What Must Be Consulted On
Collective consultation must cover, at minimum: ways of avoiding the proposed dismissals altogether; ways of reducing the number of employees to be dismissed; and ways of mitigating the consequences of the dismissals for those affected — commonly addressed through voluntary redundancy schemes, redeployment opportunities, retraining, extended notice, or enhanced severance terms.
The employer must also disclose specific written information to representatives, including the reasons for the proposals, the numbers and descriptions of employees affected and employed at the establishment, the proposed method of selecting employees for redundancy, the proposed method and likely timing of carrying out the dismissals, and the method of calculating any redundancy payments beyond the statutory minimum.
Selection Criteria
Where a “pool” of employees carry out similar or interchangeable roles and only some of them are being made redundant, the employer must identify that pool fairly and apply objective, consistently scored selection criteria across everyone in it. Common criteria include skills, qualifications and experience relevant to the remaining business need; performance and disciplinary record based on documented evidence; attendance record (excluding any absence related to disability, pregnancy or maternity, which cannot lawfully be scored against an employee); and, sometimes, length of service as one factor among several (rather than as the sole determining criterion, which risks age discrimination).
Criteria that indirectly disadvantage a protected group — for example, systematically favouring full-time over part-time employees without objective business justification, which can indirectly discriminate against women who are statistically more likely to work part-time — expose the employer to both unfair dismissal and discrimination claims, in addition to any consultation failures.
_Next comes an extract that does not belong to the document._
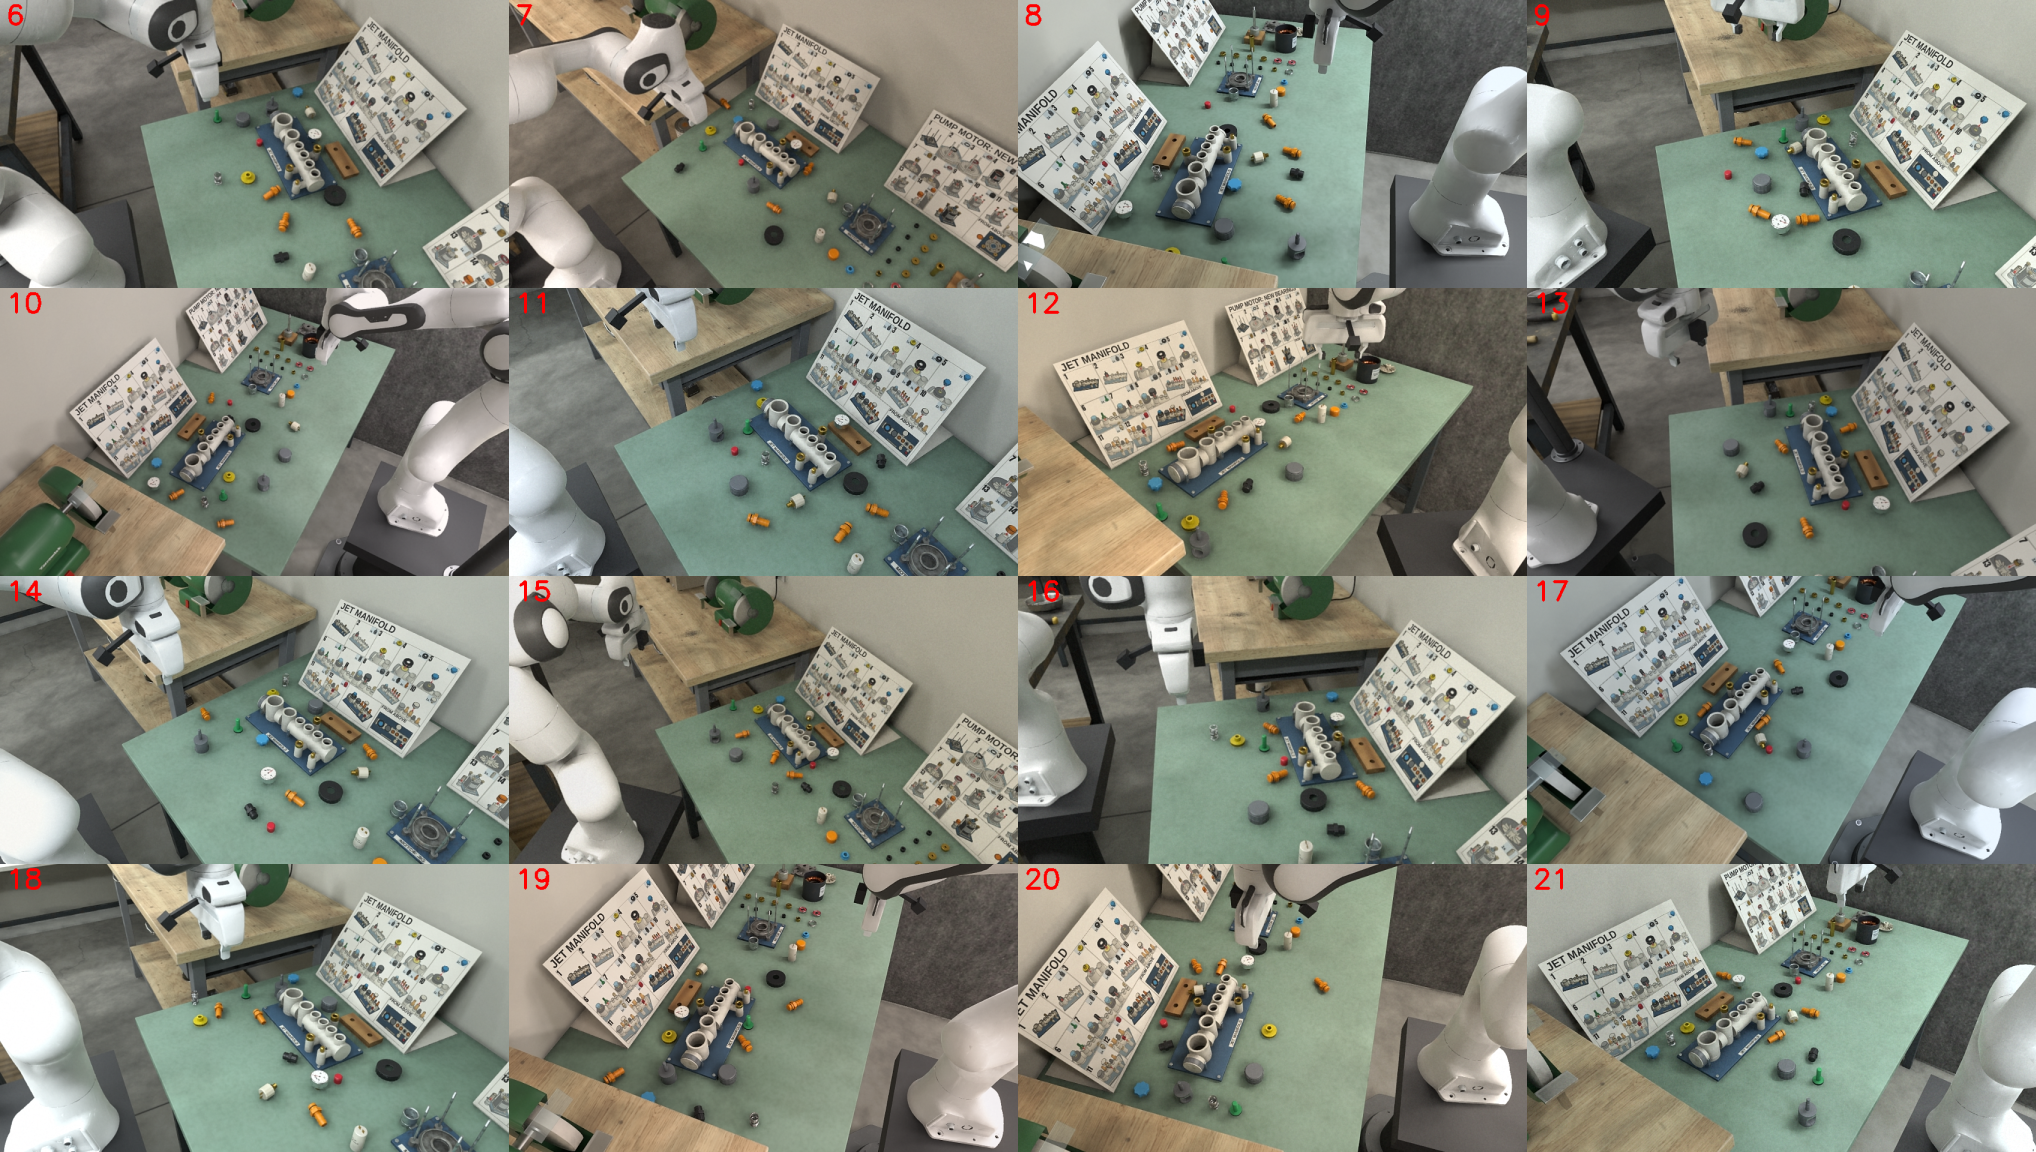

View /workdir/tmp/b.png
What Happens If Consultation Fails
An individual employee with at least two years' continuous service who believes their redundancy dismissal was procedurally unfair because consultation was inadequate, or the decision was effectively pre-determined before consultation began, can bring an unfair dismissal claim to an employment tribunal. Even where the underlying business reason for redundancy is genuine, a poor consultation process alone can render the dismissal unfair.
A narrow “special circumstances” defence exists for failing to properly collectively consult — for example, a genuinely sudden insolvency event making full compliance impracticable — but tribunals interpret this defence strictly, and it is rarely successful in practice, since employers facing financial pressure are still generally expected to consult to the extent realistically possible in the circumstances.
The Protective Award
Where an employer fails to properly collectively consult — not consulting at all, not consulting for the required minimum period, or not properly disclosing the required information to representatives — affected employees or their representatives can claim a protective award at an employment tribunal, compensating for the employer's failure regardless of whether proper consultation would ultimately have changed the outcome for any individual employee.
A protective award can be up to 90 days' actual pay per affected employee for the most serious failures (such as no consultation at all), and is not subject to the statutory weekly pay cap applied to other tribunal remedies such as the basic award for unfair dismissal. Because the award applies per employee across the whole affected group, a large-scale redundancy exercise with a complete or serious consultation failure can create very substantial financial exposure — a key reason employers running sizeable redundancy programmes generally take specialist HR and legal advice to get the process right from the outset.